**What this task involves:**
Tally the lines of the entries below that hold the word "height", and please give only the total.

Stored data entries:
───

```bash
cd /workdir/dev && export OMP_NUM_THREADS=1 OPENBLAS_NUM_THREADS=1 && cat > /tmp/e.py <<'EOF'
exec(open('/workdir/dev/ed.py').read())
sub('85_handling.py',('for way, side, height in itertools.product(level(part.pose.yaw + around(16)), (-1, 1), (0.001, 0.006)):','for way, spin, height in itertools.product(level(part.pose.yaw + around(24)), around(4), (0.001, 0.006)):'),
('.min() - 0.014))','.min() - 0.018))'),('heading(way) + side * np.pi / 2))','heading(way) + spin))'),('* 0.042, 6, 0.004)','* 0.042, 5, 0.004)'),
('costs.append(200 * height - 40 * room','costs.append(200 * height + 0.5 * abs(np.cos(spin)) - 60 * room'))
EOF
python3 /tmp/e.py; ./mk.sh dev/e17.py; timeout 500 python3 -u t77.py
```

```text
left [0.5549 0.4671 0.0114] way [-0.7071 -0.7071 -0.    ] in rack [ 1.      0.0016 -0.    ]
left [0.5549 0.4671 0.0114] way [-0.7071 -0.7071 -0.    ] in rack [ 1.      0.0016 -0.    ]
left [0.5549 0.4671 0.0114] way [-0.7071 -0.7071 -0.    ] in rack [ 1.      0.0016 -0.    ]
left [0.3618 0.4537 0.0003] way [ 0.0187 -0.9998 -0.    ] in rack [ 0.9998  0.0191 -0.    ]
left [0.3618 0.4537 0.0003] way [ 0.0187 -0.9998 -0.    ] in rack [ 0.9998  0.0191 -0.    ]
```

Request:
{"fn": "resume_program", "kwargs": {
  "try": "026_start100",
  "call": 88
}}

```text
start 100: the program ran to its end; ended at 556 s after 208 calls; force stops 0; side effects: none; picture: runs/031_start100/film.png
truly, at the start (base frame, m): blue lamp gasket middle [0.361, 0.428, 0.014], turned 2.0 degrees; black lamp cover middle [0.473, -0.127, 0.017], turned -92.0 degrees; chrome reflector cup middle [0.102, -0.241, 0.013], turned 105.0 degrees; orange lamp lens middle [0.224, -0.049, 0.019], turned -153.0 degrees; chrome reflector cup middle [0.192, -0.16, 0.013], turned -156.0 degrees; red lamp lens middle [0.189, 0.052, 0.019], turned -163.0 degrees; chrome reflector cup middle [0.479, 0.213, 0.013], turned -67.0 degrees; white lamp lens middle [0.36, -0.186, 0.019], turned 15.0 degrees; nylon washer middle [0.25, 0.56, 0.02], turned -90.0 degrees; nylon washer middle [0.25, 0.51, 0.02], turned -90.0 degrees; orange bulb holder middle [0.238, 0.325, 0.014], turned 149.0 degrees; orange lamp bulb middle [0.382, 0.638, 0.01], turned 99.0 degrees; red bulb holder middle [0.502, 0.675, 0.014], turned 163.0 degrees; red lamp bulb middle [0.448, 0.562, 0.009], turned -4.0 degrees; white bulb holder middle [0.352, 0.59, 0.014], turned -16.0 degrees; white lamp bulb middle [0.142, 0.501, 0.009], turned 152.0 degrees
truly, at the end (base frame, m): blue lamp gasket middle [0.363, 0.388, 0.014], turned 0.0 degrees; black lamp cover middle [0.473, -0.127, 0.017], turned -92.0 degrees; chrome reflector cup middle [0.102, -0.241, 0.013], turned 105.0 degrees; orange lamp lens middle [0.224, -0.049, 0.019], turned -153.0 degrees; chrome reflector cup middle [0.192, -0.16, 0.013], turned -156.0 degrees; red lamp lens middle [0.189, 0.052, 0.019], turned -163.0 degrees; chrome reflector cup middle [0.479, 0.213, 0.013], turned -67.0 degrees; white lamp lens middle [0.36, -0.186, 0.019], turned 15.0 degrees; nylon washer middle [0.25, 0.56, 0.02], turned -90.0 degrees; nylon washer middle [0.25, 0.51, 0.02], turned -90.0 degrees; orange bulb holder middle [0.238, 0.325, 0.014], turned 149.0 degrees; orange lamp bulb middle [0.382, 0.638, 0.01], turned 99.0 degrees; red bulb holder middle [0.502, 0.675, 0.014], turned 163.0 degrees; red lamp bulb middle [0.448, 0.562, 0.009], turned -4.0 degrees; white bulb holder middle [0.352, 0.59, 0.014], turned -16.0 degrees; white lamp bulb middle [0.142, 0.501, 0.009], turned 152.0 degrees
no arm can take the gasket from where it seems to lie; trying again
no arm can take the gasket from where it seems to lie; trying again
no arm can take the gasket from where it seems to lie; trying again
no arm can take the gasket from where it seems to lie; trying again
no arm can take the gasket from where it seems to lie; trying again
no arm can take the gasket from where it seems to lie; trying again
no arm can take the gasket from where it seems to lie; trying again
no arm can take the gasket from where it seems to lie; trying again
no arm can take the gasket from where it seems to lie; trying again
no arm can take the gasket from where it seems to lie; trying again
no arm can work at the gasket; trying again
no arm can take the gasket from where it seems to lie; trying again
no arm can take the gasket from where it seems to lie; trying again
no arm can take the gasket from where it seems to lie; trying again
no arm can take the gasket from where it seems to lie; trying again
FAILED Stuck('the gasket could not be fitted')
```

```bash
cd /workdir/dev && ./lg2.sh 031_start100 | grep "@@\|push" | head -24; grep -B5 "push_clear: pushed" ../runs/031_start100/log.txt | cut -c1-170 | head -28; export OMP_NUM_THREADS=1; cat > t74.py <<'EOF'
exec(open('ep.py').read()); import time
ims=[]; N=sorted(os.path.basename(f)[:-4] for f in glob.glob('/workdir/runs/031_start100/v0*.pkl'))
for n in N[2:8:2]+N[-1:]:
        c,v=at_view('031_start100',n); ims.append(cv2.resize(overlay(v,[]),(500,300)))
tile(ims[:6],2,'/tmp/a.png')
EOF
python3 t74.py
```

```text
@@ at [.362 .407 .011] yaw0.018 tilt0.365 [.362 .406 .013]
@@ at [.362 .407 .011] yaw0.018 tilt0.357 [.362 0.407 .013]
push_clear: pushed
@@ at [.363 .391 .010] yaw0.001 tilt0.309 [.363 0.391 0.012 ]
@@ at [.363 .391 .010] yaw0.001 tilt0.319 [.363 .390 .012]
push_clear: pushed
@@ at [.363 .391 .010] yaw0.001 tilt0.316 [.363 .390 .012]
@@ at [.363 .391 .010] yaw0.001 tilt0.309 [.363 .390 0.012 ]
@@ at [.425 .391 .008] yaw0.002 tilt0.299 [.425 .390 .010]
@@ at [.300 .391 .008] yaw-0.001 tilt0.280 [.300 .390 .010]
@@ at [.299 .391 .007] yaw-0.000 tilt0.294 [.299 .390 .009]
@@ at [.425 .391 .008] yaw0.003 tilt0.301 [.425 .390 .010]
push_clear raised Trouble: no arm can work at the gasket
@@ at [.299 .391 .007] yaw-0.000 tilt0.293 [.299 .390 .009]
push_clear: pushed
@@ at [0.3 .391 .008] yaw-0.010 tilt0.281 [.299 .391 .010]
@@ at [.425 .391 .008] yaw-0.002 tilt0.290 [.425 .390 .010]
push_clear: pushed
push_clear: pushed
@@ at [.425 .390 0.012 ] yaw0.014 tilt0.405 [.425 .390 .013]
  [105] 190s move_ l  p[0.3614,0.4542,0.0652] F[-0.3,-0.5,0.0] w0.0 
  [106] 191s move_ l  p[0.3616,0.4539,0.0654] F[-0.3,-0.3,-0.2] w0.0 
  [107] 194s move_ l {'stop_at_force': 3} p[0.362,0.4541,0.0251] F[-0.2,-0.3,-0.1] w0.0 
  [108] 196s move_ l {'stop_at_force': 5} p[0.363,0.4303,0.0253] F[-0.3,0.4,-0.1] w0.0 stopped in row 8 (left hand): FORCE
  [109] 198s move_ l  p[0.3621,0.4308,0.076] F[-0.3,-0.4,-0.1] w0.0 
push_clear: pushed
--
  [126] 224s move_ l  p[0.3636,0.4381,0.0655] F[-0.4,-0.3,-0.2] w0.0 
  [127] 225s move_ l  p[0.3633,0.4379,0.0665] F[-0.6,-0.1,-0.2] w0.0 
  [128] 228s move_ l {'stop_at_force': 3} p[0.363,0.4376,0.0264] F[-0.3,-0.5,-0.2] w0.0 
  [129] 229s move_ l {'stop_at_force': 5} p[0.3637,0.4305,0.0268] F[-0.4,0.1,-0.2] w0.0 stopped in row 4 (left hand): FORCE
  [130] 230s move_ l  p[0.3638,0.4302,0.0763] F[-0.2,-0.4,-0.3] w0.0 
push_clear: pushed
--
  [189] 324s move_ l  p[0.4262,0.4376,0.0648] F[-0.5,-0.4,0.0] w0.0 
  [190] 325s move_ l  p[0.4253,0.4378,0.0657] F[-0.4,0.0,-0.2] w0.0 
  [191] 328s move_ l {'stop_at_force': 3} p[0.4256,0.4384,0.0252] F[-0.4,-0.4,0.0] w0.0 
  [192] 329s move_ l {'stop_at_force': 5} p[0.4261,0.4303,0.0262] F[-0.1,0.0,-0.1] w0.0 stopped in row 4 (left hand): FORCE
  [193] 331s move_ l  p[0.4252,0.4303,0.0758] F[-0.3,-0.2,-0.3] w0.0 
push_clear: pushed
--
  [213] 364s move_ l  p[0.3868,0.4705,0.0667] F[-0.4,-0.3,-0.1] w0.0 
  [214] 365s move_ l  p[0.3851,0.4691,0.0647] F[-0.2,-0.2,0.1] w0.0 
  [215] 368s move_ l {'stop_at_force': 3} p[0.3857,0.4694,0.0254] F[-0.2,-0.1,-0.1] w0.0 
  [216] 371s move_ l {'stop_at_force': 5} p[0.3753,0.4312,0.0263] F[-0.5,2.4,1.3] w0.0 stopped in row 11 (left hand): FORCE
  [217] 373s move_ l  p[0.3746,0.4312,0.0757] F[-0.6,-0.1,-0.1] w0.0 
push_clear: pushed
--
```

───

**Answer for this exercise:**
2